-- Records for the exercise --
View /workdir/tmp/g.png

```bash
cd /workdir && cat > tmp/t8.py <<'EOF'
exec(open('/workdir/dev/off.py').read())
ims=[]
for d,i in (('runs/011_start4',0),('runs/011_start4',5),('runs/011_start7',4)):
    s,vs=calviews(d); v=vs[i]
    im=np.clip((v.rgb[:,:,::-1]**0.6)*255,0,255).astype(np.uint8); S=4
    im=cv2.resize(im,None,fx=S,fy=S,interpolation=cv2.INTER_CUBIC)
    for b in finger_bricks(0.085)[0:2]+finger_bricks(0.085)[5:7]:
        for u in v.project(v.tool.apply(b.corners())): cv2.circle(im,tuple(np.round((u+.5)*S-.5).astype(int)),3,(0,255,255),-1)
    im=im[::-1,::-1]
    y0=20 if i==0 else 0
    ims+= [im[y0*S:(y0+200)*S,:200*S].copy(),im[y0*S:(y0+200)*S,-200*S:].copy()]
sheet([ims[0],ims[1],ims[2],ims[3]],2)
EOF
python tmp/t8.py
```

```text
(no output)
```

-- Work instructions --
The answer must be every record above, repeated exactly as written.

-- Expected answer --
View /workdir/tmp/g.png

```bash
cd /workdir && cat > tmp/t8.py <<'EOF'
exec(open('/workdir/dev/off.py').read())
ims=[]
for d,i in (('runs/011_start4',0),('runs/011_start4',5),('runs/011_start7',4)):
    s,vs=calviews(d); v=vs[i]
    im=np.clip((v.rgb[:,:,::-1]**0.6)*255,0,255).astype(np.uint8); S=4
    im=cv2.resize(im,None,fx=S,fy=S,interpolation=cv2.INTER_CUBIC)
    for b in finger_bricks(0.085)[0:2]+finger_bricks(0.085)[5:7]:
        for u in v.project(v.tool.apply(b.corners())): cv2.circle(im,tuple(np.round((u+.5)*S-.5).astype(int)),3,(0,255,255),-1)
    im=im[::-1,::-1]
    y0=20 if i==0 else 0
    ims+= [im[y0*S:(y0+200)*S,:200*S].copy(),im[y0*S:(y0+200)*S,-200*S:].copy()]
sheet([ims[0],ims[1],ims[2],ims[3]],2)
EOF
python tmp/t8.py
```

```text
(no output)
```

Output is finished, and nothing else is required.